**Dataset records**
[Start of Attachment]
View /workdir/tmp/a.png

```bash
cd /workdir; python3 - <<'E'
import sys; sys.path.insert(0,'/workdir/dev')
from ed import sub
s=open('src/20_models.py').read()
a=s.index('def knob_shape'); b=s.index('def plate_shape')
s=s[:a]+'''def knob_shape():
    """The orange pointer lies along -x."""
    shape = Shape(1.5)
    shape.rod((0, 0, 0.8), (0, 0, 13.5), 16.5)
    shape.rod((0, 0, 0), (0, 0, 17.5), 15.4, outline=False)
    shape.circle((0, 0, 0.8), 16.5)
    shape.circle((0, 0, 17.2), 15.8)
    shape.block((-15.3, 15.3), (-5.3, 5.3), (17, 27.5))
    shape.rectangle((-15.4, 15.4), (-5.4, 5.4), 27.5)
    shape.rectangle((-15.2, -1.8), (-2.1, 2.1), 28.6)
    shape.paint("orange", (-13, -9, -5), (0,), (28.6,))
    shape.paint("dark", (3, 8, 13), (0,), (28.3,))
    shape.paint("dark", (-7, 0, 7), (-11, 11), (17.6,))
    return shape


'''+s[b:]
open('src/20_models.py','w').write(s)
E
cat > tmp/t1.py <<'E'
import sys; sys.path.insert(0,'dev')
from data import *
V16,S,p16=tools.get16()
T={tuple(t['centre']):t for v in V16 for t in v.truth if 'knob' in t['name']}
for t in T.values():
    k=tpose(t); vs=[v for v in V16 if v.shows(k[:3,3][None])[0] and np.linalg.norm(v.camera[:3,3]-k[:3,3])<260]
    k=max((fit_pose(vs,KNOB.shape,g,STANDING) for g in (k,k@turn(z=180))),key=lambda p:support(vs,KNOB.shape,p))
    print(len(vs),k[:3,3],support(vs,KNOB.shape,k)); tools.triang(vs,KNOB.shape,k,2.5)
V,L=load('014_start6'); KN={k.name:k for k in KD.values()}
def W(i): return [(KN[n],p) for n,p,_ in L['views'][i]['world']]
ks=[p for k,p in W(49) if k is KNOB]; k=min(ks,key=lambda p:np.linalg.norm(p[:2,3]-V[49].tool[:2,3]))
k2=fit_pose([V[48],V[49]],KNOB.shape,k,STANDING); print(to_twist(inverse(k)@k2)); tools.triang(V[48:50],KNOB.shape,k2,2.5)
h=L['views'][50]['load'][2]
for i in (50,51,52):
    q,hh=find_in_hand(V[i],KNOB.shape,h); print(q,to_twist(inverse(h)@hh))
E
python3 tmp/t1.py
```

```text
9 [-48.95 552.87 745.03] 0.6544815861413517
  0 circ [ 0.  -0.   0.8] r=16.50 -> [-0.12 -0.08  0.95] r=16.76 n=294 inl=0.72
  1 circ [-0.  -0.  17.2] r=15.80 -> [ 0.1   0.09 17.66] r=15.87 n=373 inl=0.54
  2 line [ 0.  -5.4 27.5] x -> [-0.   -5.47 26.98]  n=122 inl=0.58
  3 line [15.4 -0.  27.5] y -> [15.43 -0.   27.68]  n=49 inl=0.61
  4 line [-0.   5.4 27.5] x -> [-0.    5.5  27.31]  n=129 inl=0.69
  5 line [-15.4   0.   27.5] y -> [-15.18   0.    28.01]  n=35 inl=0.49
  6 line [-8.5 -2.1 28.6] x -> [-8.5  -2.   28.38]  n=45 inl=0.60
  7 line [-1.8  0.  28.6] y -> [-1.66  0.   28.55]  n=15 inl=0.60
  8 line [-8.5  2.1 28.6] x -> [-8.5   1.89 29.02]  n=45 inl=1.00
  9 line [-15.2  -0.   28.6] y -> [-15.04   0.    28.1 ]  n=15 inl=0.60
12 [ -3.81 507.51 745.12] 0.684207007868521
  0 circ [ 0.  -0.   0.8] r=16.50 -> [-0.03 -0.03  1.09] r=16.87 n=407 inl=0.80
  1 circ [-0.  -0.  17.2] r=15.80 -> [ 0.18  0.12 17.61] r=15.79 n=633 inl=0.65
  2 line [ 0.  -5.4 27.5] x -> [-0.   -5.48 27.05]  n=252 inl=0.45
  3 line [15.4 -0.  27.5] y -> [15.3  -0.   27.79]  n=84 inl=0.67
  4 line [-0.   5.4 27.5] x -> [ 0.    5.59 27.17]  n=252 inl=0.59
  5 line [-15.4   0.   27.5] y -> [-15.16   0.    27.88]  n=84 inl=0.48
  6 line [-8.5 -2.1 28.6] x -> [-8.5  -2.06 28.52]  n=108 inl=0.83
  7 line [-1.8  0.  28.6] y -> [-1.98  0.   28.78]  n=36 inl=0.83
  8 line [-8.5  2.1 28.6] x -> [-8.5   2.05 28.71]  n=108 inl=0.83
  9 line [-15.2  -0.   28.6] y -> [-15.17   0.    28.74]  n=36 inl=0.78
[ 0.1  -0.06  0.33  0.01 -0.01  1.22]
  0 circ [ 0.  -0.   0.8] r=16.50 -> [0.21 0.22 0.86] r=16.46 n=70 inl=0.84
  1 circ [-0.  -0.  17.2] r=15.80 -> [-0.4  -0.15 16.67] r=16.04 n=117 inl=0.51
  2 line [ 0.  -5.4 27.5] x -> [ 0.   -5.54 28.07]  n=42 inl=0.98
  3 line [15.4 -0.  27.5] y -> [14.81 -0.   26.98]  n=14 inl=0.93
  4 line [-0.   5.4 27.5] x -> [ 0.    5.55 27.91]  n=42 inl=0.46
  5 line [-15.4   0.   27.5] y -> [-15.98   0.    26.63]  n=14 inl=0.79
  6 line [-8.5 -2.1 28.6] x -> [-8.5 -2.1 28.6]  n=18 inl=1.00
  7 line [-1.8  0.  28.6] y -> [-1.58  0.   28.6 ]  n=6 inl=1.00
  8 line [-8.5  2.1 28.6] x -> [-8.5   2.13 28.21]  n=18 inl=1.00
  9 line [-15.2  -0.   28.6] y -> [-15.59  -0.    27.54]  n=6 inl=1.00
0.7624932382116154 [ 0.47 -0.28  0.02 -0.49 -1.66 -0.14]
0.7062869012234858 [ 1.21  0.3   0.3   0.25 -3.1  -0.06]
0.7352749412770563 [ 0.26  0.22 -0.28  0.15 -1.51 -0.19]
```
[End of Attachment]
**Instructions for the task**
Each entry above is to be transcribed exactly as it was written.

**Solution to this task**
View /workdir/tmp/a.png

```bash
cd /workdir; python3 - <<'E'
import sys; sys.path.insert(0,'/workdir/dev')
from ed import sub
s=open('src/20_models.py').read()
a=s.index('def knob_shape'); b=s.index('def plate_shape')
s=s[:a]+'''def knob_shape():
    """The orange pointer lies along -x."""
    shape = Shape(1.5)
    shape.rod((0, 0, 0.8), (0, 0, 13.5), 16.5)
    shape.rod((0, 0, 0), (0, 0, 17.5), 15.4, outline=False)
    shape.circle((0, 0, 0.8), 16.5)
    shape.circle((0, 0, 17.2), 15.8)
    shape.block((-15.3, 15.3), (-5.3, 5.3), (17, 27.5))
    shape.rectangle((-15.4, 15.4), (-5.4, 5.4), 27.5)
    shape.rectangle((-15.2, -1.8), (-2.1, 2.1), 28.6)
    shape.paint("orange", (-13, -9, -5), (0,), (28.6,))
    shape.paint("dark", (3, 8, 13), (0,), (28.3,))
    shape.paint("dark", (-7, 0, 7), (-11, 11), (17.6,))
    return shape


'''+s[b:]
open('src/20_models.py','w').write(s)
E
cat > tmp/t1.py <<'E'
import sys; sys.path.insert(0,'dev')
from data import *
V16,S,p16=tools.get16()
T={tuple(t['centre']):t for v in V16 for t in v.truth if 'knob' in t['name']}
for t in T.values():
    k=tpose(t); vs=[v for v in V16 if v.shows(k[:3,3][None])[0] and np.linalg.norm(v.camera[:3,3]-k[:3,3])<260]
    k=max((fit_pose(vs,KNOB.shape,g,STANDING) for g in (k,k@turn(z=180))),key=lambda p:support(vs,KNOB.shape,p))
    print(len(vs),k[:3,3],support(vs,KNOB.shape,k)); tools.triang(vs,KNOB.shape,k,2.5)
V,L=load('014_start6'); KN={k.name:k for k in KD.values()}
def W(i): return [(KN[n],p) for n,p,_ in L['views'][i]['world']]
ks=[p for k,p in W(49) if k is KNOB]; k=min(ks,key=lambda p:np.linalg.norm(p[:2,3]-V[49].tool[:2,3]))
k2=fit_pose([V[48],V[49]],KNOB.shape,k,STANDING); print(to_twist(inverse(k)@k2)); tools.triang(V[48:50],KNOB.shape,k2,2.5)
h=L['views'][50]['load'][2]
for i in (50,51,52):
    q,hh=find_in_hand(V[i],KNOB.shape,h); print(q,to_twist(inverse(h)@hh))
E
python3 tmp/t1.py
```

```text
9 [-48.95 552.87 745.03] 0.6544815861413517
  0 circ [ 0.  -0.   0.8] r=16.50 -> [-0.12 -0.08  0.95] r=16.76 n=294 inl=0.72
  1 circ [-0.  -0.  17.2] r=15.80 -> [ 0.1   0.09 17.66] r=15.87 n=373 inl=0.54
  2 line [ 0.  -5.4 27.5] x -> [-0.   -5.47 26.98]  n=122 inl=0.58
  3 line [15.4 -0.  27.5] y -> [15.43 -0.   27.68]  n=49 inl=0.61
  4 line [-0.   5.4 27.5] x -> [-0.    5.5  27.31]  n=129 inl=0.69
  5 line [-15.4   0.   27.5] y -> [-15.18   0.    28.01]  n=35 inl=0.49
  6 line [-8.5 -2.1 28.6] x -> [-8.5  -2.   28.38]  n=45 inl=0.60
  7 line [-1.8  0.  28.6] y -> [-1.66  0.   28.55]  n=15 inl=0.60
  8 line [-8.5  2.1 28.6] x -> [-8.5   1.89 29.02]  n=45 inl=1.00
  9 line [-15.2  -0.   28.6] y -> [-15.04   0.    28.1 ]  n=15 inl=0.60
12 [ -3.81 507.51 745.12] 0.684207007868521
  0 circ [ 0.  -0.   0.8] r=16.50 -> [-0.03 -0.03  1.09] r=16.87 n=407 inl=0.80
  1 circ [-0.  -0.  17.2] r=15.80 -> [ 0.18  0.12 17.61] r=15.79 n=633 inl=0.65
  2 line [ 0.  -5.4 27.5] x -> [-0.   -5.48 27.05]  n=252 inl=0.45
  3 line [15.4 -0.  27.5] y -> [15.3  -0.   27.79]  n=84 inl=0.67
  4 line [-0.   5.4 27.5] x -> [ 0.    5.59 27.17]  n=252 inl=0.59
  5 line [-15.4   0.   27.5] y -> [-15.16   0.    27.88]  n=84 inl=0.48
  6 line [-8.5 -2.1 28.6] x -> [-8.5  -2.06 28.52]  n=108 inl=0.83
  7 line [-1.8  0.  28.6] y -> [-1.98  0.   28.78]  n=36 inl=0.83
  8 line [-8.5  2.1 28.6] x -> [-8.5   2.05 28.71]  n=108 inl=0.83
  9 line [-15.2  -0.   28.6] y -> [-15.17   0.    28.74]  n=36 inl=0.78
[ 0.1  -0.06  0.33  0.01 -0.01  1.22]
  0 circ [ 0.  -0.   0.8] r=16.50 -> [0.21 0.22 0.86] r=16.46 n=70 inl=0.84
  1 circ [-0.  -0.  17.2] r=15.80 -> [-0.4  -0.15 16.67] r=16.04 n=117 inl=0.51
  2 line [ 0.  -5.4 27.5] x -> [ 0.   -5.54 28.07]  n=42 inl=0.98
  3 line [15.4 -0.  27.5] y -> [14.81 -0.   26.98]  n=14 inl=0.93
  4 line [-0.   5.4 27.5] x -> [ 0.    5.55 27.91]  n=42 inl=0.46
  5 line [-15.4   0.   27.5] y -> [-15.98   0.    26.63]  n=14 inl=0.79
  6 line [-8.5 -2.1 28.6] x -> [-8.5 -2.1 28.6]  n=18 inl=1.00
  7 line [-1.8  0.  28.6] y -> [-1.58  0.   28.6 ]  n=6 inl=1.00
  8 line [-8.5  2.1 28.6] x -> [-8.5   2.13 28.21]  n=18 inl=1.00
  9 line [-15.2  -0.   28.6] y -> [-15.59  -0.    27.54]  n=6 inl=1.00
0.7624932382116154 [ 0.47 -0.28  0.02 -0.49 -1.66 -0.14]
0.7062869012234858 [ 1.21  0.3   0.3   0.25 -3.1  -0.06]
0.7352749412770563 [ 0.26  0.22 -0.28  0.15 -1.51 -0.19]
```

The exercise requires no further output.